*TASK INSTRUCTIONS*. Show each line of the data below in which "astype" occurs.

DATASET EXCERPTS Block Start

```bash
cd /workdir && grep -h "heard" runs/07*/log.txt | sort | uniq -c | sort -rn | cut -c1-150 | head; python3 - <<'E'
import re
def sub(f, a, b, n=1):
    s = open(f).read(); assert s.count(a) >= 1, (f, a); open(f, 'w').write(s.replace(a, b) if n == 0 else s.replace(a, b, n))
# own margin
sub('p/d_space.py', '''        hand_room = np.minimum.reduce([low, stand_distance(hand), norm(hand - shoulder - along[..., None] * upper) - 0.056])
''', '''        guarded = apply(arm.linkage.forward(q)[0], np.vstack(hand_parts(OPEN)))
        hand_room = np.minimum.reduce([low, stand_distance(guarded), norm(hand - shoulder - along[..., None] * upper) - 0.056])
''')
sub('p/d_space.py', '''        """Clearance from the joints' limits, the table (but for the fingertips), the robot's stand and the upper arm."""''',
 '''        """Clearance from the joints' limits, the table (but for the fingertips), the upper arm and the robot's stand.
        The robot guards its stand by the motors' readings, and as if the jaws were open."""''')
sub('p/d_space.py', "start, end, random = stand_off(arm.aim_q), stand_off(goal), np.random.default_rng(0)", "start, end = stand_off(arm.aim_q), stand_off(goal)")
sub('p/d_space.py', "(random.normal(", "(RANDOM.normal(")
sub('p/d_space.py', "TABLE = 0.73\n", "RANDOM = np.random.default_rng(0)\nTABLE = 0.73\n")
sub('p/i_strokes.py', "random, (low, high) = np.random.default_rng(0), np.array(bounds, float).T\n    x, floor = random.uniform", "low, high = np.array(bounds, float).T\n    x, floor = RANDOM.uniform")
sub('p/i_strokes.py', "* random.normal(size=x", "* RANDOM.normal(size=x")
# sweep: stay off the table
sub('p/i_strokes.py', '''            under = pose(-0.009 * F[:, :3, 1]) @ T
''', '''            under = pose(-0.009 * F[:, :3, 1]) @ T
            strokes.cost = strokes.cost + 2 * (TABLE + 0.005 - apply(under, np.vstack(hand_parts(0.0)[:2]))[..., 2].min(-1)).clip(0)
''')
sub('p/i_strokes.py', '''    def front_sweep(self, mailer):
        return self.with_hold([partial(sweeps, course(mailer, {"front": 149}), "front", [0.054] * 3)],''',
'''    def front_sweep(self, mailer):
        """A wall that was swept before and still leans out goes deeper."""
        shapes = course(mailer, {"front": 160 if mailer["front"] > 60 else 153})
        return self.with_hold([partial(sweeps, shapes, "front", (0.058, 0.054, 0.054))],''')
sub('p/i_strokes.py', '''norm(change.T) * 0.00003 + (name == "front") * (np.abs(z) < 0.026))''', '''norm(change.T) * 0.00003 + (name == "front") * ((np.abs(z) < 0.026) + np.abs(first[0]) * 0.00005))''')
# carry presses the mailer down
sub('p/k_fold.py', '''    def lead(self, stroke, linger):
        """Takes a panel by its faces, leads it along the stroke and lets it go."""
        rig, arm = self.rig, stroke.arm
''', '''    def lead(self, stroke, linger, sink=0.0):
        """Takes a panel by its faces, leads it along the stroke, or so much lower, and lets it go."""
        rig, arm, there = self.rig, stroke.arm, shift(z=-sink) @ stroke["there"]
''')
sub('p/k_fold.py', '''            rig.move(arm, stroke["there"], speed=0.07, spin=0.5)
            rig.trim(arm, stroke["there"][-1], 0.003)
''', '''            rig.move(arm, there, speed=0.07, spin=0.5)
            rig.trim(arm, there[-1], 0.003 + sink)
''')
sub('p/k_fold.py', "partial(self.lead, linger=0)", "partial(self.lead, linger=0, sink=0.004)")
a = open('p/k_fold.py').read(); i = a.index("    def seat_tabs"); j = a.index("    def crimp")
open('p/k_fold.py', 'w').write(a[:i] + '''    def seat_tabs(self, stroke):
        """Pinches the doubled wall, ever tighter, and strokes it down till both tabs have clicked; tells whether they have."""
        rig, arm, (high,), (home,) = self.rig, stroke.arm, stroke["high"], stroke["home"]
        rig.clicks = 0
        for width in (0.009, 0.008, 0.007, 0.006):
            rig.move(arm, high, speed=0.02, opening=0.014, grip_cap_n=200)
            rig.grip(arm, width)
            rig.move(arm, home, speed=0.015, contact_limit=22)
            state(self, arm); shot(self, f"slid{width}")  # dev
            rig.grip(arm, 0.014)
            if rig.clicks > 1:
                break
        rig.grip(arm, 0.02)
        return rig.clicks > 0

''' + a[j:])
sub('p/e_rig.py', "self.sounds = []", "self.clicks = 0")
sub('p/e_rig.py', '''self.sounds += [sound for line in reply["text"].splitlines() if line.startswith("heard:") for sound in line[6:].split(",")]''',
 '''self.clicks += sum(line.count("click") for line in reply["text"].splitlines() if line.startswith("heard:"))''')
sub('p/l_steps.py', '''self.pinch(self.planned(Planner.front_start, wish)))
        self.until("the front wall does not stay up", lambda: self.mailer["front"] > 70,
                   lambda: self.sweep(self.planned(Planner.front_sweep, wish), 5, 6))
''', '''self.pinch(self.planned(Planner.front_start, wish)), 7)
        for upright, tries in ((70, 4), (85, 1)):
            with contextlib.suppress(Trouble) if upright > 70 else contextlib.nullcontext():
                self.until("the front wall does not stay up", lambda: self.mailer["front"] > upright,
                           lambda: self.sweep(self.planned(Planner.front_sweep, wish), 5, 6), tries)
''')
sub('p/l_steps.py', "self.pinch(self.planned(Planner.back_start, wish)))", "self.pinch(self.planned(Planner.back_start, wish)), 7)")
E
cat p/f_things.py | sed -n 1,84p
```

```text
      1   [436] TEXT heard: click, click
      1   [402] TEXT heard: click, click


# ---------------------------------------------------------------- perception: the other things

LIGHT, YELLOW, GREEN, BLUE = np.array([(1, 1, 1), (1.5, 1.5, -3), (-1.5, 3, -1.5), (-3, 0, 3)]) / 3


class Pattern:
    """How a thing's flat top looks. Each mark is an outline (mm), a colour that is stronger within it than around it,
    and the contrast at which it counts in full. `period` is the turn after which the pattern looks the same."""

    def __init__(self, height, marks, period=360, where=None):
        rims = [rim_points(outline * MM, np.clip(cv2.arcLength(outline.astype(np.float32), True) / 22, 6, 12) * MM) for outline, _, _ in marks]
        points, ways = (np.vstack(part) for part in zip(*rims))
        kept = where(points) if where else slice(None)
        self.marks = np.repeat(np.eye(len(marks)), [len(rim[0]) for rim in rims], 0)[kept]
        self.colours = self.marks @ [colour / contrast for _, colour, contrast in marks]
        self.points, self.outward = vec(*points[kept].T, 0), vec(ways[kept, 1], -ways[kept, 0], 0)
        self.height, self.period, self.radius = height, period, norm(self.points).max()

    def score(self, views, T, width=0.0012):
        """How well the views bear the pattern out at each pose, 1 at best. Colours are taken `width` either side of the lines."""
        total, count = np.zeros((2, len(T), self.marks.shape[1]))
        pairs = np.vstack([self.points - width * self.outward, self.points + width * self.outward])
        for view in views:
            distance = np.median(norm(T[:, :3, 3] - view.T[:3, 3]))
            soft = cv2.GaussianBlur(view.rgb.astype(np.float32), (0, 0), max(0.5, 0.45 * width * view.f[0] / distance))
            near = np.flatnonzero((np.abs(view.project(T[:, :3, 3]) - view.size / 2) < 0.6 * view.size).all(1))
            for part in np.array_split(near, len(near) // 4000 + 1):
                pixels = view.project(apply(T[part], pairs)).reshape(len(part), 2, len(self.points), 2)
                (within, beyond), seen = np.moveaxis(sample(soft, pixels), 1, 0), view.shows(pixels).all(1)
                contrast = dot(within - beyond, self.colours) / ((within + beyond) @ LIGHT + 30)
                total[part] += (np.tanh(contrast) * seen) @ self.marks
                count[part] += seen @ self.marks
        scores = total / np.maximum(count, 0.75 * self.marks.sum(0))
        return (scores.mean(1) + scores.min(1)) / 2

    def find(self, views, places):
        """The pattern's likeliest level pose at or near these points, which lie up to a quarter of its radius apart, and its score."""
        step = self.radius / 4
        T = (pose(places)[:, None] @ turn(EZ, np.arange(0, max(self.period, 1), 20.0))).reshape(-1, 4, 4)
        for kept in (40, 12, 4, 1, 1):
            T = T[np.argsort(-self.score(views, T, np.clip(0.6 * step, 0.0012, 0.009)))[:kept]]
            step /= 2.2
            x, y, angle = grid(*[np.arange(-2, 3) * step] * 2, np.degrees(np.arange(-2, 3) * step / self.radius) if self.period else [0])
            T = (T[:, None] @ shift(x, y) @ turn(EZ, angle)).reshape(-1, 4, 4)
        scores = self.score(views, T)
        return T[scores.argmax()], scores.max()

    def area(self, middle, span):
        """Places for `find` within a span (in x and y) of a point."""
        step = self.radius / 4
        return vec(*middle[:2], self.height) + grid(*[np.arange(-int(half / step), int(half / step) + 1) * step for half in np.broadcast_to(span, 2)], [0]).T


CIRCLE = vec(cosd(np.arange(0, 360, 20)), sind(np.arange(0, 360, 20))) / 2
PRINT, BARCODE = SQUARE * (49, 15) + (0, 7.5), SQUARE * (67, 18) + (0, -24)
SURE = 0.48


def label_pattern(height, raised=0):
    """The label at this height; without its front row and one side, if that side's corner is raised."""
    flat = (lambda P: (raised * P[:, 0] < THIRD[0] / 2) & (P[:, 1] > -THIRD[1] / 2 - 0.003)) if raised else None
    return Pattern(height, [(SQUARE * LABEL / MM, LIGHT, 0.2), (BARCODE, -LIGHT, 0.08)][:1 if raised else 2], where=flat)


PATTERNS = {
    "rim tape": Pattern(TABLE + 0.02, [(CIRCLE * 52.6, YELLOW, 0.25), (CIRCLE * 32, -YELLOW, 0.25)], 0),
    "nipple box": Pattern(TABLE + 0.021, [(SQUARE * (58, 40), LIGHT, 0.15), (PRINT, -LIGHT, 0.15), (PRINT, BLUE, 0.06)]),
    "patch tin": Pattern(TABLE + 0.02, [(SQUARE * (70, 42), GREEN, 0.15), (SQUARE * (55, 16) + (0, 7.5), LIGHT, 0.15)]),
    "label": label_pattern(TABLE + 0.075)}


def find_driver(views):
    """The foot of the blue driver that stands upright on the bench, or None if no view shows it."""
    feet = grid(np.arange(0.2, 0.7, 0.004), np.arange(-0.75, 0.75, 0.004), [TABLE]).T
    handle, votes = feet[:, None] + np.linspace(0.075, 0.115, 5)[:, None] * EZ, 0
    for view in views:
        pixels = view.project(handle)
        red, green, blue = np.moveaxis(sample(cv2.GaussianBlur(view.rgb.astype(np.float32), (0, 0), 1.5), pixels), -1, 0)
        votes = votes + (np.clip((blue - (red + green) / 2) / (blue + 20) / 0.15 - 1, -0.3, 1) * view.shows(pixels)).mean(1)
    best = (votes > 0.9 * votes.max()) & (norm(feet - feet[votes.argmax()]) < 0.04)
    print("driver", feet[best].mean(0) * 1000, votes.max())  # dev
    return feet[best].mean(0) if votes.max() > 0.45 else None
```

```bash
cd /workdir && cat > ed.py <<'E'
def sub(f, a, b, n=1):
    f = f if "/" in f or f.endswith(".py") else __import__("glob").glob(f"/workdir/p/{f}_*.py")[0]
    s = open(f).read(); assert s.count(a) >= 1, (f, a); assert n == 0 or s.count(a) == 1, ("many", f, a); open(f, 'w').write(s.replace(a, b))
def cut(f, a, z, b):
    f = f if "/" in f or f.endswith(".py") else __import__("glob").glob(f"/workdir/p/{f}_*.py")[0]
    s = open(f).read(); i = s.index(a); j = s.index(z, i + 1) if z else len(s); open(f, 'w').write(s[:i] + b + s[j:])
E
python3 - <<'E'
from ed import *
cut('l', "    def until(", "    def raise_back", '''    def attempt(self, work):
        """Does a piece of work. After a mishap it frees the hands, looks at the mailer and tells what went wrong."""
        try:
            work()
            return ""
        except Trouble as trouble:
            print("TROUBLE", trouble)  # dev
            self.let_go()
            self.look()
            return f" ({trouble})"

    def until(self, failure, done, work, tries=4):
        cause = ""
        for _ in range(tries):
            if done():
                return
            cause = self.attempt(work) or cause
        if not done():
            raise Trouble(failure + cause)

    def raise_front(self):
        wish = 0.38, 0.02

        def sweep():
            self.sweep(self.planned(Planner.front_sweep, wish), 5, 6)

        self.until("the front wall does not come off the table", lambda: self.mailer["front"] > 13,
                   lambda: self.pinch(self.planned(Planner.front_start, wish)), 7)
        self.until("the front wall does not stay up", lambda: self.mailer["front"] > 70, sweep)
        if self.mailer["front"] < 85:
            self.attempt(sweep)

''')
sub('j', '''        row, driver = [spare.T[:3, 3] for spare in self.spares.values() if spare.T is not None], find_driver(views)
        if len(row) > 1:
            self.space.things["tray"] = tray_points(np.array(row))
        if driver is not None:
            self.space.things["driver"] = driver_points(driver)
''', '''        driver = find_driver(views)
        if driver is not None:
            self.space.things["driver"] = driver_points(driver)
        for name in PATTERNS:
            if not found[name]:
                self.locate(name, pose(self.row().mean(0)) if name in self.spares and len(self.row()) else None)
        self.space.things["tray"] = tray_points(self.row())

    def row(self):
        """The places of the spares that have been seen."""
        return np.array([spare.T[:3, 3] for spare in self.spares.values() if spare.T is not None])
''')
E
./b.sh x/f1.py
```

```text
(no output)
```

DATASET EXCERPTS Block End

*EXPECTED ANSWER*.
        rims = [rim_points(outline * MM, np.clip(cv2.arcLength(outline.astype(np.float32), True) / 22, 6, 12) * MM) for outline, _, _ in marks]
            soft = cv2.GaussianBlur(view.rgb.astype(np.float32), (0, 0), max(0.5, 0.45 * width * view.f[0] / distance))
        red, green, blue = np.moveaxis(sample(cv2.GaussianBlur(view.rgb.astype(np.float32), (0, 0), 1.5), pixels), -1, 0)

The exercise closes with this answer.